Nobody likes waiting for stuff to load on their phone. Whether it’s blank webpages or streaming sites buffering, we look to our handheld computers for an instant connection and instant gratification, and it’s just so annoying when they fail us—or take forever to load a silly video.
We often attribute a device’s speeds to internet service providers, mobile carriers, and that little “bars” icon at the top of the device, rather than the phone’s hardware. While that’s a reasonable way to think about it, the phone itself is a factor. Remember AntennaGate with the iPhone 4? The position and design of the phone’s “bezel gap” antenna made it harder for it to connect when you held it in your hand.
Now—at least, for the moment—we have a solid ruling on which phones do the best job connecting and maintaining a great connection on U.S. carriers.
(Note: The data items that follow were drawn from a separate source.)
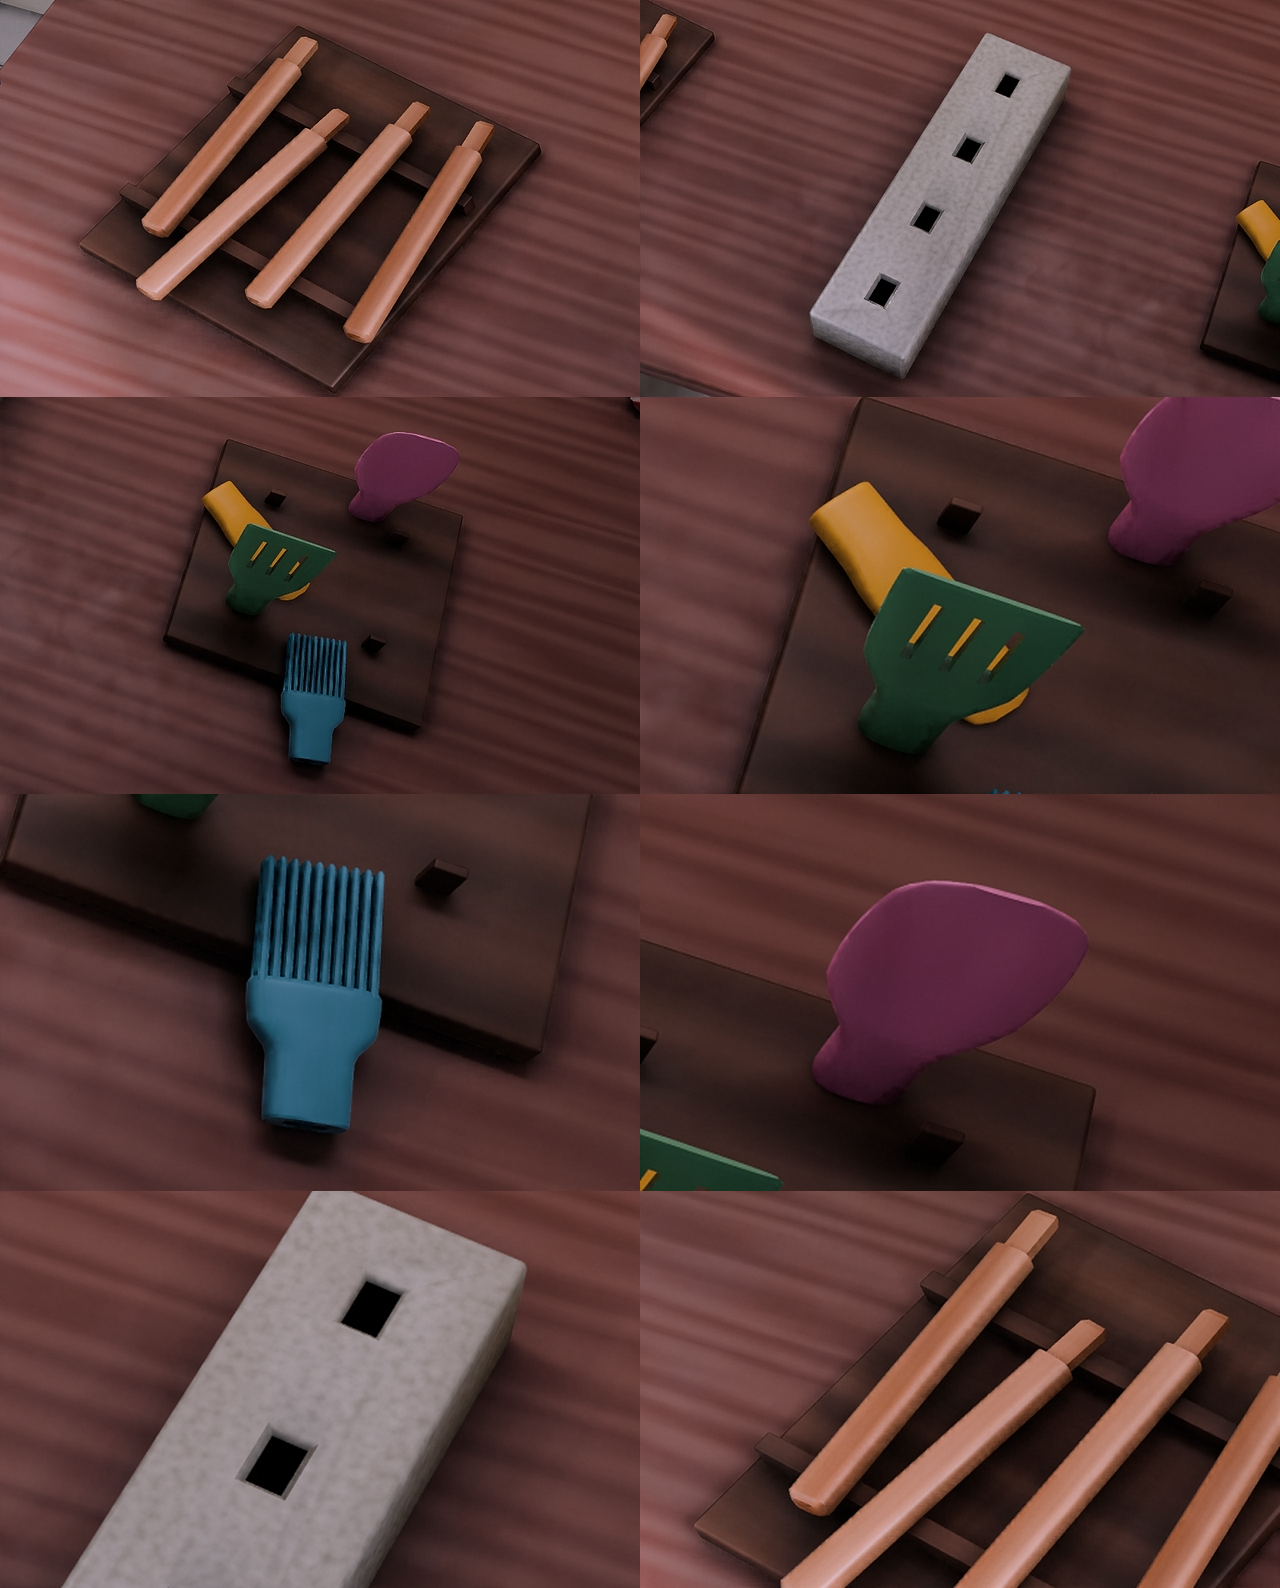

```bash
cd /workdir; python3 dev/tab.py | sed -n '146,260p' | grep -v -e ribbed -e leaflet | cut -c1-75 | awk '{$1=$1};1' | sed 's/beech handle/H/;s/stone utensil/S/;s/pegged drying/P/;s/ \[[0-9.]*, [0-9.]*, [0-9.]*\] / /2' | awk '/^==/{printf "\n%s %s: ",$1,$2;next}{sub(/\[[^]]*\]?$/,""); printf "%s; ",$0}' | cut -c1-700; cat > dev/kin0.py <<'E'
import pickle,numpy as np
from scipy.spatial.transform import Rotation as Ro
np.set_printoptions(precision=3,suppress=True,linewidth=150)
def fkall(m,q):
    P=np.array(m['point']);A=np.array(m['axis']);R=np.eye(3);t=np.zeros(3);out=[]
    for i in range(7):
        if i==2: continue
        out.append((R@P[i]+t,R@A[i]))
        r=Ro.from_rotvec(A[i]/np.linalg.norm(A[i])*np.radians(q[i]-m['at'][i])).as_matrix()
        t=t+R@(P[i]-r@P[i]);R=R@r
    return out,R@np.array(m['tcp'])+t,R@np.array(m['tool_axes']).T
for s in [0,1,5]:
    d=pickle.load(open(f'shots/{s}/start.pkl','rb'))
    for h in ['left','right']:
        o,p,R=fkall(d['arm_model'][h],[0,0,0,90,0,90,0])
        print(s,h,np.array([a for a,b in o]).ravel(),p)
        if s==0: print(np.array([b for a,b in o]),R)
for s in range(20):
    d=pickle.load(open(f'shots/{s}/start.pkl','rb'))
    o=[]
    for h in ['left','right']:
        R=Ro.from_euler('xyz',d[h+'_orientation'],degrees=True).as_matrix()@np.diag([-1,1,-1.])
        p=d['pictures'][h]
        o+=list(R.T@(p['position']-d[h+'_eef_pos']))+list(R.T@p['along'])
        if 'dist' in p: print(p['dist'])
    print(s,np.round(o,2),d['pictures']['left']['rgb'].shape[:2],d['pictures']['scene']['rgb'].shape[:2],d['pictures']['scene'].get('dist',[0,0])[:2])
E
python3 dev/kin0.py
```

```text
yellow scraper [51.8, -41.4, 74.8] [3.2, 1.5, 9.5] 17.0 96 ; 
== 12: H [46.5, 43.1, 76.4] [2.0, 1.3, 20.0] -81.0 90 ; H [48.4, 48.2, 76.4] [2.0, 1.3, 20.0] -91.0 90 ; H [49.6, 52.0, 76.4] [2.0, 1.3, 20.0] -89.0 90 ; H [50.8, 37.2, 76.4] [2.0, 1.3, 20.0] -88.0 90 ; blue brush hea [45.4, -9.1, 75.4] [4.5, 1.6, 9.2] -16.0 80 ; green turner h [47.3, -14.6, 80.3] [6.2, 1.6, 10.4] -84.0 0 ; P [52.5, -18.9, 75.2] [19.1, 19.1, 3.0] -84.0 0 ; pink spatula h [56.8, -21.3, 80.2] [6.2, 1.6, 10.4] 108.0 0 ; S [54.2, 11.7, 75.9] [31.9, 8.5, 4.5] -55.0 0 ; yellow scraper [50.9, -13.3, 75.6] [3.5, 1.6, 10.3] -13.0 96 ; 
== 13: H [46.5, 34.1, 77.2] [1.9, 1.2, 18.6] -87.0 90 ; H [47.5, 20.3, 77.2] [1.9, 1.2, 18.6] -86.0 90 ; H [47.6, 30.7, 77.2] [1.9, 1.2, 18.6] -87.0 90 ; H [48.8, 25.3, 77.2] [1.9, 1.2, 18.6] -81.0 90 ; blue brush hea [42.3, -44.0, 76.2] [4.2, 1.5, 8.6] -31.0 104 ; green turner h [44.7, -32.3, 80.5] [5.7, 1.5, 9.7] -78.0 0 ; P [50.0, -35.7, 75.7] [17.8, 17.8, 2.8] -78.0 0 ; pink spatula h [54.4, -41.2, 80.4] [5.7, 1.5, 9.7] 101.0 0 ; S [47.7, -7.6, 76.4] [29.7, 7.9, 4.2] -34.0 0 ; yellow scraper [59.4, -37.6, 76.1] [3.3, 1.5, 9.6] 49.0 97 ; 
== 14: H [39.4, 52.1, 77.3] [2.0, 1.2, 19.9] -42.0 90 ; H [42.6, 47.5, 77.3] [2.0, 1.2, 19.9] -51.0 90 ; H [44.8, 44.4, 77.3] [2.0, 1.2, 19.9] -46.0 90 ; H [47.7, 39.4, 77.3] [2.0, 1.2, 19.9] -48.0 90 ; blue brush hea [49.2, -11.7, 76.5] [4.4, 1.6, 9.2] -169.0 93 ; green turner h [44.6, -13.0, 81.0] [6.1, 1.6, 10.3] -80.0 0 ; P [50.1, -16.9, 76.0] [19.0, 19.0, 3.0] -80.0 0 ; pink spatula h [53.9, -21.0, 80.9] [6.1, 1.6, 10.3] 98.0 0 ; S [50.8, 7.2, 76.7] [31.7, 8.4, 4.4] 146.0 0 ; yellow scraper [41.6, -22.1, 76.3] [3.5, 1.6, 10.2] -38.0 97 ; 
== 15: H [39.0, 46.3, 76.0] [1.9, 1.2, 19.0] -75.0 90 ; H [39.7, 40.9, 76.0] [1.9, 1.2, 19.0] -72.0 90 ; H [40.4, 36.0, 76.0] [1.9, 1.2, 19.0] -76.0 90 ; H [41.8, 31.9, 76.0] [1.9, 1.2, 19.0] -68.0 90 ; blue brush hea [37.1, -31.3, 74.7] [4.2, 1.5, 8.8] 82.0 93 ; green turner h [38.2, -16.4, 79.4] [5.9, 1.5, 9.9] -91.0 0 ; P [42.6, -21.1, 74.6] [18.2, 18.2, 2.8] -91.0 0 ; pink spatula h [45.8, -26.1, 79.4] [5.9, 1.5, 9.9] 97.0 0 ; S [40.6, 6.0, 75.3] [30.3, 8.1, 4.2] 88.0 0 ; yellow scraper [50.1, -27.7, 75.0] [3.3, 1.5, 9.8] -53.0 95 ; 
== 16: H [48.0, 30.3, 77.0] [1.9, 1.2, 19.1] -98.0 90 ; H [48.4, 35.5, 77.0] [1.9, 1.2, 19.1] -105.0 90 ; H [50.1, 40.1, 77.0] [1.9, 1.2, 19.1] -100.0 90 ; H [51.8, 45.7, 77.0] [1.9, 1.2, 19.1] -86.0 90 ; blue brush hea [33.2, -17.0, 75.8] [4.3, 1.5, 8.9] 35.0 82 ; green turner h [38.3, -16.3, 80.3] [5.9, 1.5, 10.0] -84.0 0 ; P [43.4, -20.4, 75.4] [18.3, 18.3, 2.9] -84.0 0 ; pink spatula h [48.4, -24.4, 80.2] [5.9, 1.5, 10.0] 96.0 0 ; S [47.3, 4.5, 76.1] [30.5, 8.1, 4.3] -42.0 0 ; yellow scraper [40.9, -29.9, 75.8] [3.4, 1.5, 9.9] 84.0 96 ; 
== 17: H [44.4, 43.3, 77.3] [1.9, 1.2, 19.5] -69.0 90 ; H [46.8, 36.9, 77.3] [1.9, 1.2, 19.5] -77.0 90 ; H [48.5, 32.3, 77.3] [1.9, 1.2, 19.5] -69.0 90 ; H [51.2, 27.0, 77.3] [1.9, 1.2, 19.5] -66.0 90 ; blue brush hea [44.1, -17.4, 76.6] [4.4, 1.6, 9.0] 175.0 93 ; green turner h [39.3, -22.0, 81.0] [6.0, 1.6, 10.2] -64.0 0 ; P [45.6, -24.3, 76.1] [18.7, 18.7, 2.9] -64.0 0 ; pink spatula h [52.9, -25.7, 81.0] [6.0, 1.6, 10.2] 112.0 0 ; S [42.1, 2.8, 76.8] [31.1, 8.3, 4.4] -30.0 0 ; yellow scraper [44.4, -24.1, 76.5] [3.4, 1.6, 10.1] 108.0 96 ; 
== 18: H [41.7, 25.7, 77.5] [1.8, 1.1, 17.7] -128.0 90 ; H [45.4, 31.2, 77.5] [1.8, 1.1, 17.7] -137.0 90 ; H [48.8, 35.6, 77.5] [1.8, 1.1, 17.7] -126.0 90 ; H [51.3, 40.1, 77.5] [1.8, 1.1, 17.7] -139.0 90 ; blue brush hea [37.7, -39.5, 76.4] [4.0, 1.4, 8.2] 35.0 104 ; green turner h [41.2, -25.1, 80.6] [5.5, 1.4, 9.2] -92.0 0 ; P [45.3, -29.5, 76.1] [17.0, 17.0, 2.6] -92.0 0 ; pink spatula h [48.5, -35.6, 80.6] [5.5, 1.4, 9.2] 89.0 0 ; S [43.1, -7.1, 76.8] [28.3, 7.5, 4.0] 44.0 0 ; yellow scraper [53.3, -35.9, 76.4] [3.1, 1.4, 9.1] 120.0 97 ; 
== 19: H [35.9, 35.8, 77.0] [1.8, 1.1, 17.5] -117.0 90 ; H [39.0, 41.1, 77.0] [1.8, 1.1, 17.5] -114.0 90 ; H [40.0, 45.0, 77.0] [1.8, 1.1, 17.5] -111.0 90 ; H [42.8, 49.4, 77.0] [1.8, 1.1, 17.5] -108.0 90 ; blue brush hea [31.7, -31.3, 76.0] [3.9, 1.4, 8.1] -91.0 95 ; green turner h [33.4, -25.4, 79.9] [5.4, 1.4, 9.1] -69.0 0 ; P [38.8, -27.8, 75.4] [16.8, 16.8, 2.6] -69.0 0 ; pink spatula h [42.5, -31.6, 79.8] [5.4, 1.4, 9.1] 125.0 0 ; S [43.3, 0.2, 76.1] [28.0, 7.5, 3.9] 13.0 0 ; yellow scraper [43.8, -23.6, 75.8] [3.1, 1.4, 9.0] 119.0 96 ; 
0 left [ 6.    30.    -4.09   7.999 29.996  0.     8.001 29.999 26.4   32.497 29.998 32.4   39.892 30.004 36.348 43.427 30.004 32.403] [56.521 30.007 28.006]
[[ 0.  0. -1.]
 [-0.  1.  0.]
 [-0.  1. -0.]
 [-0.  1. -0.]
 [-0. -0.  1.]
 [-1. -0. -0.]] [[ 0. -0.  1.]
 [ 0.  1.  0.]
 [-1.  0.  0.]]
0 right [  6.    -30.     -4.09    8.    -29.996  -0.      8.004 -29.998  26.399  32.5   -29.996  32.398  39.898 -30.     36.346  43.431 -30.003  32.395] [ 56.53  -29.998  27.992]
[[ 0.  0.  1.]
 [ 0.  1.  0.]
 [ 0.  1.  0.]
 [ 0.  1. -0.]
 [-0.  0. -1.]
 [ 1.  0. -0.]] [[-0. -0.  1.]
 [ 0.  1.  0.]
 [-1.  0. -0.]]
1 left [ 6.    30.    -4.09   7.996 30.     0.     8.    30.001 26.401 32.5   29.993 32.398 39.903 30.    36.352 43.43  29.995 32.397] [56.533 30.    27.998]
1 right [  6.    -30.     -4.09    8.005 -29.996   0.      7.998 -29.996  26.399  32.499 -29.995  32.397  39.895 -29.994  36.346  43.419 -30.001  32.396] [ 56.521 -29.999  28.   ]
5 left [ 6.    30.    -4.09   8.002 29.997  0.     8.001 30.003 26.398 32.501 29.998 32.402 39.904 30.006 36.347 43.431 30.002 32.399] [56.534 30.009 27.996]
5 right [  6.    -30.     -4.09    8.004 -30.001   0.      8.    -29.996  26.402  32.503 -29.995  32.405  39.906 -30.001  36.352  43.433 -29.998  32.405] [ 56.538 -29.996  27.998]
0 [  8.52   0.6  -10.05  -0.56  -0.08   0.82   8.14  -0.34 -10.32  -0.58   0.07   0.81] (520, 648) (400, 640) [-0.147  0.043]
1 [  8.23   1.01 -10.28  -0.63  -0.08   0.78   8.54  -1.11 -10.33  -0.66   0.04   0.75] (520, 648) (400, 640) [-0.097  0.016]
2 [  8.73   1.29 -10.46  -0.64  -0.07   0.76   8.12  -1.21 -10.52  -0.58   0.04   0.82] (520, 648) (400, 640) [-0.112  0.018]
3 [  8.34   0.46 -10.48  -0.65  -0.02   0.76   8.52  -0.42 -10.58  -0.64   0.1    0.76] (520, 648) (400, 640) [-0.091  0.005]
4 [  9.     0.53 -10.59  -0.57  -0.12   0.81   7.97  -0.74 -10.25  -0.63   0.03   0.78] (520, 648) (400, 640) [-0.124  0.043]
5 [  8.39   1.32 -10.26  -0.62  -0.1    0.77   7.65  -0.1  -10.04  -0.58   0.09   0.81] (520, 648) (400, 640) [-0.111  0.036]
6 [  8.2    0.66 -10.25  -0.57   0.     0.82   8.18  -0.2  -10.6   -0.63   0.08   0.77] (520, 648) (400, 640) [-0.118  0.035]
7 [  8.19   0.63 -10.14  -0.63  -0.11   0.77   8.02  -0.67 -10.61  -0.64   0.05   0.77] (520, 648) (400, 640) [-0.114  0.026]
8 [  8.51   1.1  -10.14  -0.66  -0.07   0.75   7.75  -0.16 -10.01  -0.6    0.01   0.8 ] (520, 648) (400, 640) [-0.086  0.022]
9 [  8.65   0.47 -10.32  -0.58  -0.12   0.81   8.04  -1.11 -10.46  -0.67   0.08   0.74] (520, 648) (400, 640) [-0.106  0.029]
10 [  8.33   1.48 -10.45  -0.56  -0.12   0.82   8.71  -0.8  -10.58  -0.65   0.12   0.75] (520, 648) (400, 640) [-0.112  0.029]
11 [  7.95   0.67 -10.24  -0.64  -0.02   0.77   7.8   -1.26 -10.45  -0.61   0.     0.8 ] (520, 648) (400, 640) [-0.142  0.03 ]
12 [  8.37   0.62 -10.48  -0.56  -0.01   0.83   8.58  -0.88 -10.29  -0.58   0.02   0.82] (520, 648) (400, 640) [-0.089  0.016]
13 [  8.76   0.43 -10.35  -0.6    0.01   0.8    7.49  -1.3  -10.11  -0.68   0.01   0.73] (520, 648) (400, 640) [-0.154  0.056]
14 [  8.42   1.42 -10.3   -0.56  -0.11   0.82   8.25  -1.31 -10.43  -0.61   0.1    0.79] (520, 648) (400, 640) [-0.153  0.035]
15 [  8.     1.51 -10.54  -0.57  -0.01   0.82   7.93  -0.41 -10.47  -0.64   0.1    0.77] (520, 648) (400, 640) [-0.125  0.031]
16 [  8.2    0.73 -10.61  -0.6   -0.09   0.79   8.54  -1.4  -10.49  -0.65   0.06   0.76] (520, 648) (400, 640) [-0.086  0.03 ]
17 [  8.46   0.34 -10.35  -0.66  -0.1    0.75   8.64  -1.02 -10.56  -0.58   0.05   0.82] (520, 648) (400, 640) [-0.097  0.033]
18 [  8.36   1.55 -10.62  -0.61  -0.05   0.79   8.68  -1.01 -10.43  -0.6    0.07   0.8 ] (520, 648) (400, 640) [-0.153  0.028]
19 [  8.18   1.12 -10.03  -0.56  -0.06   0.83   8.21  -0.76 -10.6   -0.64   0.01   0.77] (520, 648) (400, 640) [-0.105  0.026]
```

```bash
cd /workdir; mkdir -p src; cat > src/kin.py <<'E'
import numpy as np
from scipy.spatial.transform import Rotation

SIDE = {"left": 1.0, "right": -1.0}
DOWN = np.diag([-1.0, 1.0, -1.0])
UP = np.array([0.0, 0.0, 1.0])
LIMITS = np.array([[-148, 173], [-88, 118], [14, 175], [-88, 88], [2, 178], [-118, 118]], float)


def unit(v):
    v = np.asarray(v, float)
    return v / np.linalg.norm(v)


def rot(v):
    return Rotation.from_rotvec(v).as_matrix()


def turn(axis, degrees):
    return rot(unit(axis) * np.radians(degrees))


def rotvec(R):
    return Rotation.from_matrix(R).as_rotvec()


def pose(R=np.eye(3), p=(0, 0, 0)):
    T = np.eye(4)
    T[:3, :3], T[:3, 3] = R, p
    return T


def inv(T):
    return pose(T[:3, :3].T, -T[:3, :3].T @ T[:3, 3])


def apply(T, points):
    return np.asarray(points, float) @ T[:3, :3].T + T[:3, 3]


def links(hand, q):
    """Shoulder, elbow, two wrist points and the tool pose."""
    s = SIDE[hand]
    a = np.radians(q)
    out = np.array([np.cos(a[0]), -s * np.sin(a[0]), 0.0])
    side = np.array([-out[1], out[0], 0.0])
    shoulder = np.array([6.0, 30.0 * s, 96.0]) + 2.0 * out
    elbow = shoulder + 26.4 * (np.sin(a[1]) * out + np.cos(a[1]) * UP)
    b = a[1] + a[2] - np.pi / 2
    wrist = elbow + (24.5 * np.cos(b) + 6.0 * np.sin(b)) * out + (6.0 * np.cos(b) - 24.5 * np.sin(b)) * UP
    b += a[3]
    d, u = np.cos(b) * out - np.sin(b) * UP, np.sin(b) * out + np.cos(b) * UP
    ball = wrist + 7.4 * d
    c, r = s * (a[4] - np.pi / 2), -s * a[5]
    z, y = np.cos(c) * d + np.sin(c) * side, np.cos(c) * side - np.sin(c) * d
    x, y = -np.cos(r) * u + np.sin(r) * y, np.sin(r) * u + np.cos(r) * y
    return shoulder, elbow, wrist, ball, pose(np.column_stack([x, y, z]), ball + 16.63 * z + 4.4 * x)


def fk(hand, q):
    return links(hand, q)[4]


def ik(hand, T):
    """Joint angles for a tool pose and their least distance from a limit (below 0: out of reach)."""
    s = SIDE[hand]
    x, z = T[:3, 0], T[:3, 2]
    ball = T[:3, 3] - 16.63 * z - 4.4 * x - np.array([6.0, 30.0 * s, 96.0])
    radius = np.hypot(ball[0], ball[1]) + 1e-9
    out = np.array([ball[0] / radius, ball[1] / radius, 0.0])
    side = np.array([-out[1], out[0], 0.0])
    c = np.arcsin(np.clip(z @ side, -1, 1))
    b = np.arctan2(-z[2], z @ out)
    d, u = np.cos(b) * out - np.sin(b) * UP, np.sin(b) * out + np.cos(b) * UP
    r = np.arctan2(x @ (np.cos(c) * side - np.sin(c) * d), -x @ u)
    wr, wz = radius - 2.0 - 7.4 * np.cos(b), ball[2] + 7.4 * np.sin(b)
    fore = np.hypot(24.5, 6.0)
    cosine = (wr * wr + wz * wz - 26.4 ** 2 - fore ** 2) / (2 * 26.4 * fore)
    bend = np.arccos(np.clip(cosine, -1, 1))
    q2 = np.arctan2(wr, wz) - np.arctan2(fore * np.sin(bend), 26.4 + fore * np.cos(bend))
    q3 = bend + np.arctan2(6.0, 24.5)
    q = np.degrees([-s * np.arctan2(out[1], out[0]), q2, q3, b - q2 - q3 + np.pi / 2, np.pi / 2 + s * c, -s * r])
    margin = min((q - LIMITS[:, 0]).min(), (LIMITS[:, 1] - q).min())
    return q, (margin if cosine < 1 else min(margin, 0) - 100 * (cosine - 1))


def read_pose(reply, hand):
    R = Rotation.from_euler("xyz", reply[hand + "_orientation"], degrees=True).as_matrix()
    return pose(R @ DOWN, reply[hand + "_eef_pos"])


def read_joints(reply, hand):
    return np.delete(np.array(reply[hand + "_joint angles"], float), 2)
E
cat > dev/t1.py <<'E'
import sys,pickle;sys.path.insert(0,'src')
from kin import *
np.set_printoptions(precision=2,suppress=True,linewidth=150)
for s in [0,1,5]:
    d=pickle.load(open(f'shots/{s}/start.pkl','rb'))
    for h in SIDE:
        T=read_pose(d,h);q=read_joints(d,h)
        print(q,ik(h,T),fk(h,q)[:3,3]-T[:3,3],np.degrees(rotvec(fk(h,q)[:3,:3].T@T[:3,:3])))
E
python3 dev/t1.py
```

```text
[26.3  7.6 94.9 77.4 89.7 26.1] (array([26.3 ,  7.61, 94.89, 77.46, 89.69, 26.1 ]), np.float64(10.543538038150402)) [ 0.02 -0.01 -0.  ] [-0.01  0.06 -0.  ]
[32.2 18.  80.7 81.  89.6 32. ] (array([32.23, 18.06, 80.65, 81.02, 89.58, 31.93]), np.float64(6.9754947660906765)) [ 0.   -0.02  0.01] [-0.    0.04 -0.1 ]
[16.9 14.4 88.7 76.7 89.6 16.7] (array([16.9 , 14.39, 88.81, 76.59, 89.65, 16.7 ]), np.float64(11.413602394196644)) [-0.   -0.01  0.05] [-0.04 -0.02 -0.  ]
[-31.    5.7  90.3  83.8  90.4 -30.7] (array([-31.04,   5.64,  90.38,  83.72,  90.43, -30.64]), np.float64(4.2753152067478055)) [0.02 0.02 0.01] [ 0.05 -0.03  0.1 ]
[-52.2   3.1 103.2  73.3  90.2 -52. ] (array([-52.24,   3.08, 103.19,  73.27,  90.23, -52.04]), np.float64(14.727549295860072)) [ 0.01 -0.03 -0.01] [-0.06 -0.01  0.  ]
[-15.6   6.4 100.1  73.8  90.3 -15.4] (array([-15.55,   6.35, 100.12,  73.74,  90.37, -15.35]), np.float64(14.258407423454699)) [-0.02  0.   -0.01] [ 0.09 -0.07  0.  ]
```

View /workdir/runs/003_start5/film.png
According to a series of tests run by popular independent internet speedtest purveyor Ookla, published by sister site PCMag, the fastest 4G smartphone is Samsung’s newest high-end flagship phone, the Galaxy S10+. The distinction is based on a study from Ookla’s enterprise metrics service, Speedtest Intelligence, which used crowdsourced data to evaluate the 4G download speeds today’s mainstream devices.
Ookla tested Samsung’s Galaxy S8+, S9+, S10+ and Note 9; Google’s Pixel 3, LG’s V40, and the iPhone XS Max. According to the data, the Galaxy S10+ and LG V40 were pretty much neck-and-neck with mean download speeds of 54 Mbps and 52 Mbps respectively, followed by the Galaxy S9+ and Note 9 at 47 Mbps and 45 Mbps. The iPhone XS Max and Galaxy S8+ hovered at 41 Mb/s, and the Pixel 3 averaged 39 Mbps.
Why does the S10+ stand apart from the rest of the pack? PCMag noted that the modem in the S10+ is newer and likely has a better RF setup, which enhances connectivity and performance.
Interestingly, PCMag ran a second, anecdotal test with the Galaxy S+ phones and iPhone XS Max and found similar results—the S10+ was faster and the others were tied, but not by a wide margin.
That said, there are a lot of factors that affect your download speeds moment-to-moment, including your distance from a tower for your carrier and what apps you’re running in the background of your phone. I find it’s nice to have this kind of data as general reference, but avoid relying on it and, more importantly, using it to set expectations.